Victor Jones

No. 52, 57
- Position: Linebacker

Personal information
- Born: October 19, 1966 (age 59) Rockville, Maryland, U.S.
- Listed height: 6 ft 2 in (1.88 m)
- Listed weight: 250 lb (113 kg)

Career information
- High school: Peary (Rockville)
- College: Virginia Tech
- NFL draft: 1988: 12th round, 310th overall pick

Career history
- Tampa Bay Buccaneers (1988); Detroit Lions (1989–1994);

Career NFL statistics
- Tackles: 124
- Fumble recoveries: 3
- Interceptions: 1
- Stats at Pro Football Reference

= Victor Jones (linebacker) =

American football player (born 1966)

Victor Purnell Jones (born October 19, 1966) is an American former professional football player who was a linebacker in the National Football League (NFL) for the Tampa Bay Buccaneers and Detroit Lions. He played college football for the Virginia Tech Hokies and was selected in the twelfth round of the 1988 NFL draft with the 310th overall pick.

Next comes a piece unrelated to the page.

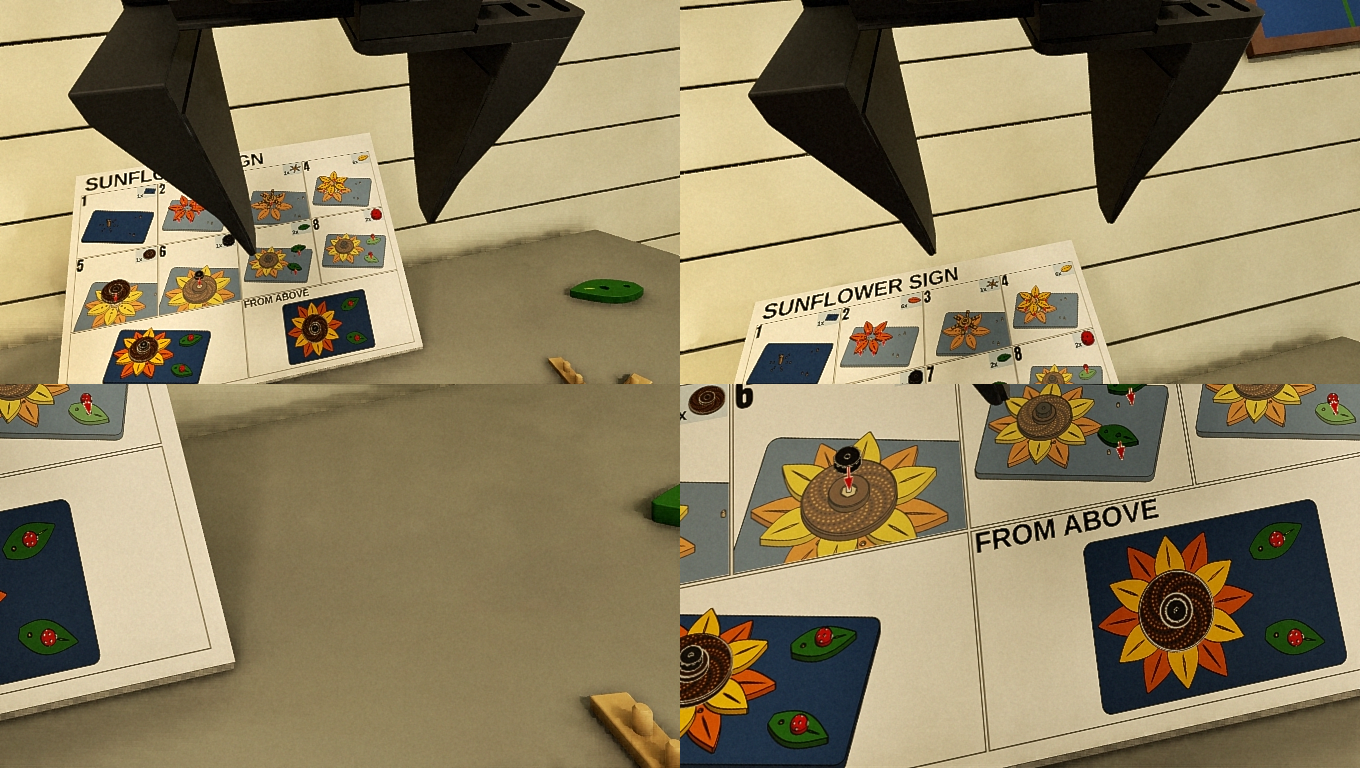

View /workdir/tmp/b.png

In 1994, Jones received the Ed Block Courage Award and made the list of Hokies in the Pro under the category of special teams.

==College career==

Jones was coached at Virginia Tech by Mike Archer. In the 1986 Peach Bowl, Jones recovered a fumble at the Virginia Tech 41 to help secure the win against NC State Wolfpack. The game was the final contest of the 1986 NCAA Division I-A football season for both teams, and ended in a 25–24 victory for Virginia Tech, the first bowl victory in school history.

==Professional career==

===NFL Stats===

| SEASON | TEAM | GP | GS | Sacks | FR | TACKLES |
|---|---|---|---|---|---|---|
| 1988 | TAM | 8 | 0 | 1 | 0 | 3 |
| 1989 | DET | 11 | 9 | 0 | 2 | 50 |
| 1990 | DET | 16 | 5 | 0 | 0 | 44 |
| 1991 | DET | 10 | 0 | 0 | 1 | 13 |
| 1992 | DET | 16 | 0 | 0 | 0 | 6 |
| 1993 | DET | 16 | 1 | 0 | 0 | 7 |
| 1994 | DET | 16 | 0 | 0 | 0 | 1 |
| Totals |  | 93 | 15 | 1 | 3 | 124 |

==Personal life==
Jones grew up in Rockville, Maryland. He currently lives in Charlotte, North Carolina. He has been an active member of the NFL Retired Players Association, Charlotte Chapter since 2000.

After leaving the NFL, Jones was a pharmaceutical account executive for Sanofi-Aventis from 1996 to 2001. In 2006, Jones and his wife Detra started a franchise called Girls Just Wanna Have Fun at Spa’ Ladi-da! for tweens. From 2001 to 2009 Jones owned SCW Residential Care, a retirement community. From 2011 to 2013 Jones was an owner of 212 Sports Network. In 2013 Jones became a State Farm insurance agent. In 2017 he moved to Maryland.